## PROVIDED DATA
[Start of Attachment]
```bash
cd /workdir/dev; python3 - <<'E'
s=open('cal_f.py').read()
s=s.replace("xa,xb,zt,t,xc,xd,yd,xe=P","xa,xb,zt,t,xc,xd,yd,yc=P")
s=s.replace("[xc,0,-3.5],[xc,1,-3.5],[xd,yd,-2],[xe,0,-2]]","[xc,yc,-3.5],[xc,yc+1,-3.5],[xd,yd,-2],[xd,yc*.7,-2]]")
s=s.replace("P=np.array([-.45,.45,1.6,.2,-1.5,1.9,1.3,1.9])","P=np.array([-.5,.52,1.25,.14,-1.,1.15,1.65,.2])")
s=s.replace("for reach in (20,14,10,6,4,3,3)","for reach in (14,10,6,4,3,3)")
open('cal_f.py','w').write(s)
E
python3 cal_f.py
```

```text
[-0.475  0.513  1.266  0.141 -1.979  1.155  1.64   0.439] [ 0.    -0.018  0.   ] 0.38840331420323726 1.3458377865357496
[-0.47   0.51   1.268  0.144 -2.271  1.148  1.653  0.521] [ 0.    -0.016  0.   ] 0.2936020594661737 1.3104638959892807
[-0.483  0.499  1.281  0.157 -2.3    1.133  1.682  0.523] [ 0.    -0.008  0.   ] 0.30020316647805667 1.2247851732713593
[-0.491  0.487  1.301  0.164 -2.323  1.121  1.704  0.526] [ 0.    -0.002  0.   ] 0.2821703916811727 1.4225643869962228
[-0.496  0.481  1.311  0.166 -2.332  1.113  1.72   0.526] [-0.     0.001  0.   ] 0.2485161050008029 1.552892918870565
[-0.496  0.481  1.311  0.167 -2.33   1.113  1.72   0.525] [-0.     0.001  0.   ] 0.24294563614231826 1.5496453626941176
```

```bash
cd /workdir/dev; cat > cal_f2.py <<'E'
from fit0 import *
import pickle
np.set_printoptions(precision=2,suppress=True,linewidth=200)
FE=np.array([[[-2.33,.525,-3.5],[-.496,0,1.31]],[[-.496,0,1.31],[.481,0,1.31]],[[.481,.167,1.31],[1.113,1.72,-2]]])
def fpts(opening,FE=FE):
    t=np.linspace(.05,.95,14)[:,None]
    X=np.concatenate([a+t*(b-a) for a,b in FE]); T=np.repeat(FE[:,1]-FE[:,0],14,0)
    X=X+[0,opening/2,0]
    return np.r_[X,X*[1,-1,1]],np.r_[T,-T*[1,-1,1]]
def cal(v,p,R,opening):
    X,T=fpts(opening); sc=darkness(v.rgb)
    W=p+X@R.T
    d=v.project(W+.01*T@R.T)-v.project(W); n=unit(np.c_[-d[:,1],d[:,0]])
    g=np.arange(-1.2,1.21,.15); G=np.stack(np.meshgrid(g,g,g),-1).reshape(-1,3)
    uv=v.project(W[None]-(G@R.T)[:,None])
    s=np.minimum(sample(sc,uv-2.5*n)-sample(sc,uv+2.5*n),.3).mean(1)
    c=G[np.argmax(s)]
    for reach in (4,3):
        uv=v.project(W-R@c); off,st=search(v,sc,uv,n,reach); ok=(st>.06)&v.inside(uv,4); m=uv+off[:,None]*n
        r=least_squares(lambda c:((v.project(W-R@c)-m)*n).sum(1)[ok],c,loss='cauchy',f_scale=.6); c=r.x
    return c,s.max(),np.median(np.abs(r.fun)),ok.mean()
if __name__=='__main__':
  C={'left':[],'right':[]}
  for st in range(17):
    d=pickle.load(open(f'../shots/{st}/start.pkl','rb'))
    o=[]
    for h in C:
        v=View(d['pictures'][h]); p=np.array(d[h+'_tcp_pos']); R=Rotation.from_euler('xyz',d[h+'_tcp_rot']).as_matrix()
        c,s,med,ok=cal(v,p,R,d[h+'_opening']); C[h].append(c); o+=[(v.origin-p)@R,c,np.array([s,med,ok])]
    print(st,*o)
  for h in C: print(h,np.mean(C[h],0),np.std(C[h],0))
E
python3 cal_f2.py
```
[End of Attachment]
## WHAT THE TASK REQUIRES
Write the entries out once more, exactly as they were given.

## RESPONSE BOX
```bash
cd /workdir/dev; python3 - <<'E'
s=open('cal_f.py').read()
s=s.replace("xa,xb,zt,t,xc,xd,yd,xe=P","xa,xb,zt,t,xc,xd,yd,yc=P")
s=s.replace("[xc,0,-3.5],[xc,1,-3.5],[xd,yd,-2],[xe,0,-2]]","[xc,yc,-3.5],[xc,yc+1,-3.5],[xd,yd,-2],[xd,yc*.7,-2]]")
s=s.replace("P=np.array([-.45,.45,1.6,.2,-1.5,1.9,1.3,1.9])","P=np.array([-.5,.52,1.25,.14,-1.,1.15,1.65,.2])")
s=s.replace("for reach in (20,14,10,6,4,3,3)","for reach in (14,10,6,4,3,3)")
open('cal_f.py','w').write(s)
E
python3 cal_f.py
```

```text
[-0.475  0.513  1.266  0.141 -1.979  1.155  1.64   0.439] [ 0.    -0.018  0.   ] 0.38840331420323726 1.3458377865357496
[-0.47   0.51   1.268  0.144 -2.271  1.148  1.653  0.521] [ 0.    -0.016  0.   ] 0.2936020594661737 1.3104638959892807
[-0.483  0.499  1.281  0.157 -2.3    1.133  1.682  0.523] [ 0.    -0.008  0.   ] 0.30020316647805667 1.2247851732713593
[-0.491  0.487  1.301  0.164 -2.323  1.121  1.704  0.526] [ 0.    -0.002  0.   ] 0.2821703916811727 1.4225643869962228
[-0.496  0.481  1.311  0.166 -2.332  1.113  1.72   0.526] [-0.     0.001  0.   ] 0.2485161050008029 1.552892918870565
[-0.496  0.481  1.311  0.167 -2.33   1.113  1.72   0.525] [-0.     0.001  0.   ] 0.24294563614231826 1.5496453626941176
```

```bash
cd /workdir/dev; cat > cal_f2.py <<'E'
from fit0 import *
import pickle
np.set_printoptions(precision=2,suppress=True,linewidth=200)
FE=np.array([[[-2.33,.525,-3.5],[-.496,0,1.31]],[[-.496,0,1.31],[.481,0,1.31]],[[.481,.167,1.31],[1.113,1.72,-2]]])
def fpts(opening,FE=FE):
    t=np.linspace(.05,.95,14)[:,None]
    X=np.concatenate([a+t*(b-a) for a,b in FE]); T=np.repeat(FE[:,1]-FE[:,0],14,0)
    X=X+[0,opening/2,0]
    return np.r_[X,X*[1,-1,1]],np.r_[T,-T*[1,-1,1]]
def cal(v,p,R,opening):
    X,T=fpts(opening); sc=darkness(v.rgb)
    W=p+X@R.T
    d=v.project(W+.01*T@R.T)-v.project(W); n=unit(np.c_[-d[:,1],d[:,0]])
    g=np.arange(-1.2,1.21,.15); G=np.stack(np.meshgrid(g,g,g),-1).reshape(-1,3)
    uv=v.project(W[None]-(G@R.T)[:,None])
    s=np.minimum(sample(sc,uv-2.5*n)-sample(sc,uv+2.5*n),.3).mean(1)
    c=G[np.argmax(s)]
    for reach in (4,3):
        uv=v.project(W-R@c); off,st=search(v,sc,uv,n,reach); ok=(st>.06)&v.inside(uv,4); m=uv+off[:,None]*n
        r=least_squares(lambda c:((v.project(W-R@c)-m)*n).sum(1)[ok],c,loss='cauchy',f_scale=.6); c=r.x
    return c,s.max(),np.median(np.abs(r.fun)),ok.mean()
if __name__=='__main__':
  C={'left':[],'right':[]}
  for st in range(17):
    d=pickle.load(open(f'../shots/{st}/start.pkl','rb'))
    o=[]
    for h in C:
        v=View(d['pictures'][h]); p=np.array(d[h+'_tcp_pos']); R=Rotation.from_euler('xyz',d[h+'_tcp_rot']).as_matrix()
        c,s,med,ok=cal(v,p,R,d[h+'_opening']); C[h].append(c); o+=[(v.origin-p)@R,c,np.array([s,med,ok])]
    print(st,*o)
  for h in C: print(h,np.mean(C[h],0),np.std(C[h],0))
E
python3 cal_f2.py
```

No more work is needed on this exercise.